NYT: "The Myth of Testosterone"—A Real Doozy Of HOW WE THINK NOW
05/04/2019
A+
|
a-
Print Friendly and PDF

From the NY Times opinion page, a real doozy of How We Think Now:

The Myth of Testosterone
It is not the “male sex hormone,” nor is it the key to athletic performance. Why do we insist otherwise?

By Katrina Karkazis and Rebecca M. Jordan-Young

Katrina Karkazis is a senior visiting fellow at the Global Health Justice Partnership at Yale University. Rebecca M. Jordan-Young is a professor in the Department of Women’s, Gender and Sexuality Studies at Barnard College. They are the authors of the forthcoming “Testosterone: An Unauthorized Biography.”

May 3, 2019

On Wednesday, the Court of Arbitration for Sport ruled that female athletes with naturally elevated levels of testosterone could not compete as women unless they made efforts to reduce the hormone in their bodies.

The ruling came in a case brought by the middle-distance runner Caster Semenya against the International Association of Athletics Federations that challenged longstanding myths about the presumed masculinity of testosterone and its role in the body.

Semenya is a South African runner with undescended testicles who won the gold medal in the 2016 Olympics women’s 800 meter race. This is not a transgender person who went out of the way to make a mockery of women’s sports but simply a victim of a birth defect. On the other hand, Semenya is built like a Clemson cornerback so it’s hardly fair to force real women to compete with Semenya.

But it’s a symptom of the deconstructionist madness of our times as exemplified in this op-ed that Semenya was allowed to win a women’s gold medal.

Her loss demonstrates just how entrenched those myths have become.

For a century, talk about testosterone as the “male hormone” has woven folklore into science, so that supposedly objective claims seemingly validate cultural beliefs about the structure of masculinity and the “natural” relationship between women and men.

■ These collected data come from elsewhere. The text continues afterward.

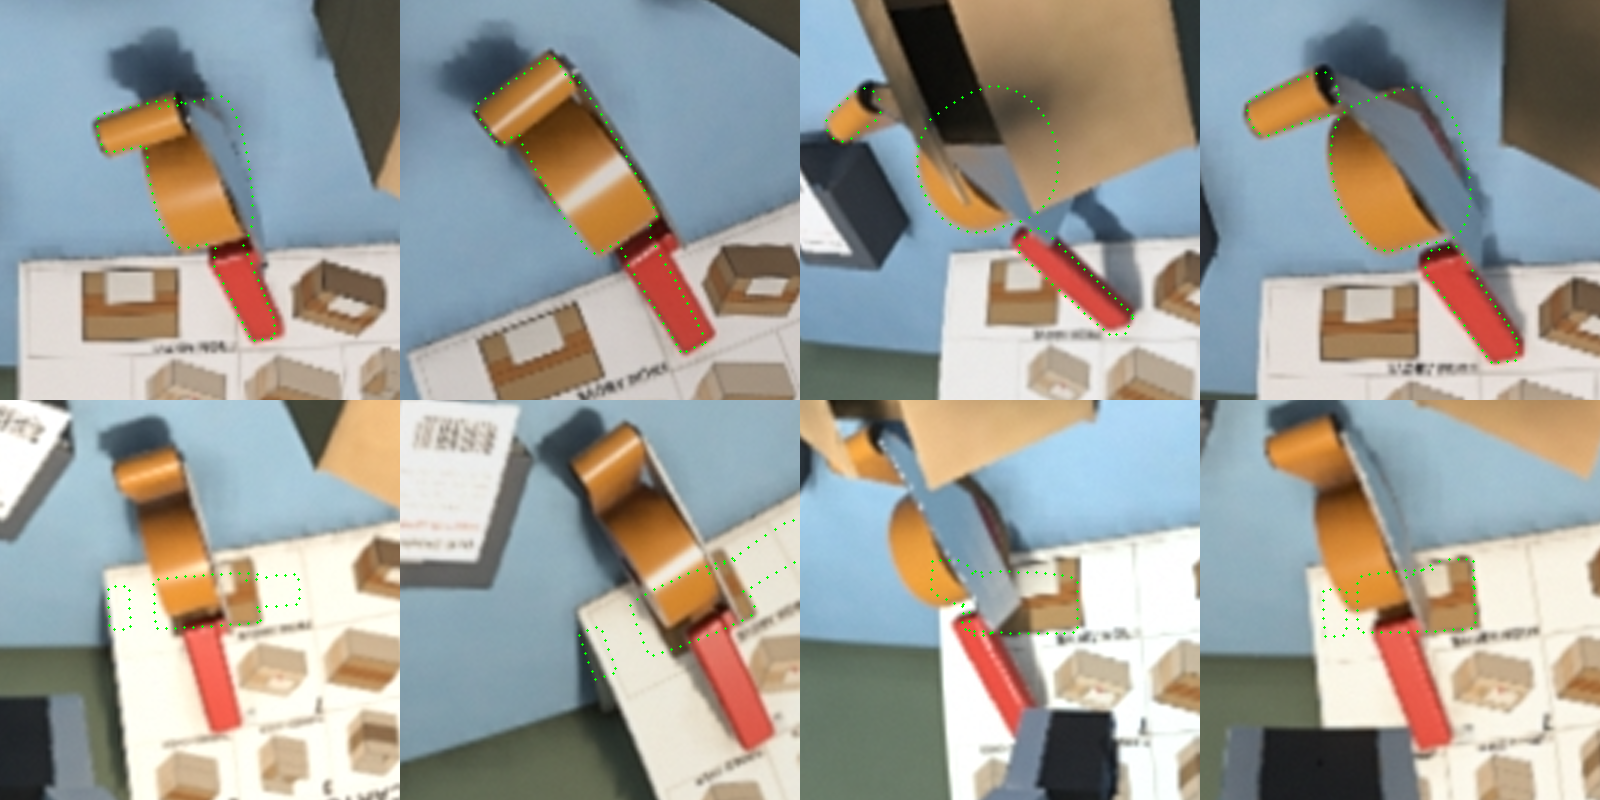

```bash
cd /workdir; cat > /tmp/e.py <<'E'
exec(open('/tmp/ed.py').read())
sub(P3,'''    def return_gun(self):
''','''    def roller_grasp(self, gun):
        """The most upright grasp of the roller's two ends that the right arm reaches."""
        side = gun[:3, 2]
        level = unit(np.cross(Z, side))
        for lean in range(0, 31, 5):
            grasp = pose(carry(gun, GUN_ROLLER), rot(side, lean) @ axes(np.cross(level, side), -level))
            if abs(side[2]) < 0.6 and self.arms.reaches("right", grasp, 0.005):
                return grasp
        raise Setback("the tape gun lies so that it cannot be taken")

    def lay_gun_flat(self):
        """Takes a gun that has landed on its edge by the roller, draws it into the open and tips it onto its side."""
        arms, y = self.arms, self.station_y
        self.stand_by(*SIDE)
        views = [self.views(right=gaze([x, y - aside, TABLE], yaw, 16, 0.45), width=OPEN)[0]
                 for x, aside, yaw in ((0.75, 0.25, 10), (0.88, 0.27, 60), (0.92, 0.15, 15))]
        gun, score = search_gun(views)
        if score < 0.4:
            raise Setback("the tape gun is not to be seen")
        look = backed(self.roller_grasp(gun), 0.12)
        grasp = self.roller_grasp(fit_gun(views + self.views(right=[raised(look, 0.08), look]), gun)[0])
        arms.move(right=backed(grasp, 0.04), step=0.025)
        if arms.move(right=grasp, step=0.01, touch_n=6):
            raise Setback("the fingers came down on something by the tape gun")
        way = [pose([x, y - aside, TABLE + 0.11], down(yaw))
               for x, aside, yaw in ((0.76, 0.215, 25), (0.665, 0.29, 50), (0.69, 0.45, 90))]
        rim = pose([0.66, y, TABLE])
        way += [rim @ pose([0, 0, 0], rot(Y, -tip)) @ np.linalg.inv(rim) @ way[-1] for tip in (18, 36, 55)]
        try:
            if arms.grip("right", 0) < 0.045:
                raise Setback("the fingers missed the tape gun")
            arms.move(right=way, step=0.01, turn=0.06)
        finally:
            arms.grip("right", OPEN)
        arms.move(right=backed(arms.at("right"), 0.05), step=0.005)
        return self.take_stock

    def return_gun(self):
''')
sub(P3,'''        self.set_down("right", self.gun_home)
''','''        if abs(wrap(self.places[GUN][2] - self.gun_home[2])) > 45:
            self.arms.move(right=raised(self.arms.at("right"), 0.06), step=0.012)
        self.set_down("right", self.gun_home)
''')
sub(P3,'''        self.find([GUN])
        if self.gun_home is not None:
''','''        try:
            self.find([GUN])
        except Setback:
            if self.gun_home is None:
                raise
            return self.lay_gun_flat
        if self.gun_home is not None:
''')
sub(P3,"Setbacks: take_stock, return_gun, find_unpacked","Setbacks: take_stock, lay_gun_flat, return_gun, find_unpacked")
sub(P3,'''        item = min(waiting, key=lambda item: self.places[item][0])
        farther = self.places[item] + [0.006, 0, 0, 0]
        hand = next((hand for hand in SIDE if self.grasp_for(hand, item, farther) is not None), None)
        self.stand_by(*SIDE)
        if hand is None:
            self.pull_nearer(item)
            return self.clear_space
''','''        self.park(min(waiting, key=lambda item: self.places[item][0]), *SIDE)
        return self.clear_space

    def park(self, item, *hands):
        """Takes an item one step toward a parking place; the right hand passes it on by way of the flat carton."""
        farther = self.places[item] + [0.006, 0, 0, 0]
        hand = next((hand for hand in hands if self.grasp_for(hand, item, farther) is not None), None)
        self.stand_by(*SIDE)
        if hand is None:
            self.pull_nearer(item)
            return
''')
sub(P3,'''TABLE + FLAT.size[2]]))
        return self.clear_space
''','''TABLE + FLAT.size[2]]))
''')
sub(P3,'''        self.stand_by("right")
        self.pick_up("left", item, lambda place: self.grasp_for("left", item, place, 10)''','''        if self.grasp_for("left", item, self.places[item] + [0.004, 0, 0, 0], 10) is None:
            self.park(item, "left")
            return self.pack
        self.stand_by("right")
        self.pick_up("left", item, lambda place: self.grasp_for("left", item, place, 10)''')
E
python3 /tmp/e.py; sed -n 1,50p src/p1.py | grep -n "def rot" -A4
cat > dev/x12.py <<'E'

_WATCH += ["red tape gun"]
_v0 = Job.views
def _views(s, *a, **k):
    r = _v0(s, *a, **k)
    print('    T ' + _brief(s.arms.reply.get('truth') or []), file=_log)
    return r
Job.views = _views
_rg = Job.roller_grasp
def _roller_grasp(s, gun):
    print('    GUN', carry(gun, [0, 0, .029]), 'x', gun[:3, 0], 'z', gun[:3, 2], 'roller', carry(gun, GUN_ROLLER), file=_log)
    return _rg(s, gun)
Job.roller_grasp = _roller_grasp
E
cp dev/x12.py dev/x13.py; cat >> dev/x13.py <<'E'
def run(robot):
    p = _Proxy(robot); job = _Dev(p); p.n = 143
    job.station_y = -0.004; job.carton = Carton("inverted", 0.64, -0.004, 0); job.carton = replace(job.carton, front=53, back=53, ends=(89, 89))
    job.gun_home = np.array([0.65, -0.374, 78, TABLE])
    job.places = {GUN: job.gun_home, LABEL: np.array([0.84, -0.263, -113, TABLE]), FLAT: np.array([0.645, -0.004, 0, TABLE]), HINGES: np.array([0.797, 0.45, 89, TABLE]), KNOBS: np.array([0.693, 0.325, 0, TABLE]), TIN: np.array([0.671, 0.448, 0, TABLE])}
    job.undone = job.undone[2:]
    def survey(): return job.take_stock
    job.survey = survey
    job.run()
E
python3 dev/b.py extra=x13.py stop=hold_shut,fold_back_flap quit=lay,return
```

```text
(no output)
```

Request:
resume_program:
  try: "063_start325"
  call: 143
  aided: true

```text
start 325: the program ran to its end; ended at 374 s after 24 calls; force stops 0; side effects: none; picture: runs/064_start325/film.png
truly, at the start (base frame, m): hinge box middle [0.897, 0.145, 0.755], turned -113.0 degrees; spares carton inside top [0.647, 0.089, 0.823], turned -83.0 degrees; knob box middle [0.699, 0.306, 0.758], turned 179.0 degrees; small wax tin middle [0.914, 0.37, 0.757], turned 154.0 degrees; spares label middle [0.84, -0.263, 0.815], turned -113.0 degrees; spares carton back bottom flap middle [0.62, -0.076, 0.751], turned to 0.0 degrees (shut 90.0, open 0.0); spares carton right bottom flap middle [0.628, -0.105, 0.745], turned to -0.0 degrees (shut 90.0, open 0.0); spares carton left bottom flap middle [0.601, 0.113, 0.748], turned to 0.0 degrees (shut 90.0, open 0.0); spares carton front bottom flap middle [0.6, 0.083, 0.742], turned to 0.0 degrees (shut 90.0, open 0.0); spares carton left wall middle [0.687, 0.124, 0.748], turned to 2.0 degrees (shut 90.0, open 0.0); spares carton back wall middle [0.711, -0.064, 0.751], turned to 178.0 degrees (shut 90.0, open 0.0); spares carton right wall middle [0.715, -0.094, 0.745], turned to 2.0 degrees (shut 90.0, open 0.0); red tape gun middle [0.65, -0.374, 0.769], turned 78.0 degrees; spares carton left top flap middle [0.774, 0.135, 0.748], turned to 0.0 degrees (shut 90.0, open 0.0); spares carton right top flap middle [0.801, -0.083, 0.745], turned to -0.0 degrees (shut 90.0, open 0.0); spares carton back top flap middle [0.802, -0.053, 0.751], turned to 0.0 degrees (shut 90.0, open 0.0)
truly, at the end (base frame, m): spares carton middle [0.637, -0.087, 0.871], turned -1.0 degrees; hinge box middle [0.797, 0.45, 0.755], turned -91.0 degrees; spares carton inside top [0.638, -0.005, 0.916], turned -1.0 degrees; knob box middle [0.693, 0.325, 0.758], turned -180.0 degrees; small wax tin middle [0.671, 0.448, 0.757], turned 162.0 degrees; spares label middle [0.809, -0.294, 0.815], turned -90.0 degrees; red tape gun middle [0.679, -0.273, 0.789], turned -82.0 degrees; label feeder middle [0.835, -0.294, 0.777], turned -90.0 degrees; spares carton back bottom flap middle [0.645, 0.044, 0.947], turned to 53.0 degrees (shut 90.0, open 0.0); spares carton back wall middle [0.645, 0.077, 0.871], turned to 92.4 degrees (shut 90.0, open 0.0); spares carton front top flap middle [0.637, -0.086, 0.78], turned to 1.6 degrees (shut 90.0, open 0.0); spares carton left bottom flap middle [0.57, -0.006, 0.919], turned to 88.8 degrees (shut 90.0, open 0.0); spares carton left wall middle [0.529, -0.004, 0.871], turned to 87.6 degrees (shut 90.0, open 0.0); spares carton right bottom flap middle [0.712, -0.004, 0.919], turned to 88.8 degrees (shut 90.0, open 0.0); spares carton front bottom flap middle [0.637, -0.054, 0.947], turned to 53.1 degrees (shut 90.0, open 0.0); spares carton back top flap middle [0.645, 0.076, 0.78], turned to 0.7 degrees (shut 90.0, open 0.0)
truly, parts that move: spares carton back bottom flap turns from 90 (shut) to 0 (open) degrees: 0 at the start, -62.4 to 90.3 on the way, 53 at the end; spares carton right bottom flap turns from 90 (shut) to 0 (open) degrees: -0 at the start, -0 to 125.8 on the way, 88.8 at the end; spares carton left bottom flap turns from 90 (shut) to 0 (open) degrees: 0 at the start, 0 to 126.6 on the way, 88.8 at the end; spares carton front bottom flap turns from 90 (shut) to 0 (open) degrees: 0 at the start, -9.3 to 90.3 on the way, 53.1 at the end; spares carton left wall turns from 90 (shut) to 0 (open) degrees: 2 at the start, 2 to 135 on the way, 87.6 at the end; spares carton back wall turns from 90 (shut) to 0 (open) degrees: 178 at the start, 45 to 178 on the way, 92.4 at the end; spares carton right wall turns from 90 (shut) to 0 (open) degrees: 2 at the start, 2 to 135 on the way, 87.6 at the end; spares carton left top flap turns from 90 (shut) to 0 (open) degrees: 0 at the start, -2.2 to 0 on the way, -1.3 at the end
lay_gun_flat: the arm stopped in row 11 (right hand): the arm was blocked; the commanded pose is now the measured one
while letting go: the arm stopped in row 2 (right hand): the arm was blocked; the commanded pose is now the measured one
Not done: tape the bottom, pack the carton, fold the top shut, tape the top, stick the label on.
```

Labeling testosterone the male sex hormone suggests that it is restricted to men and is alien to women’s bodies, and obfuscates the fact that women also produce and require testosterone as part of healthy functioning. Even the earliest hormone researchers understood that testosterone has wide-ranging effects on metabolism, liver function, bones, muscle, skin and the brain in both sexes.

But because early hormone researchers were fixated on sexual anatomy and reproduction, they gave short shrift to testosterone’s myriad effects, treating it as both oddly narrow — that it is about things men have more of — and overwhelmingly powerful.

Of course, it’s one thing for myths to persist in the public imagination. But what has puzzled us in nearly a decade of research is how these ideas have gained so much traction among the organizations that regulate sports, when the evidence needed to support them is largely absent or contradictory.

And yada yada yada … Paging Jose Canseco: two lady professors need some info on how the world works.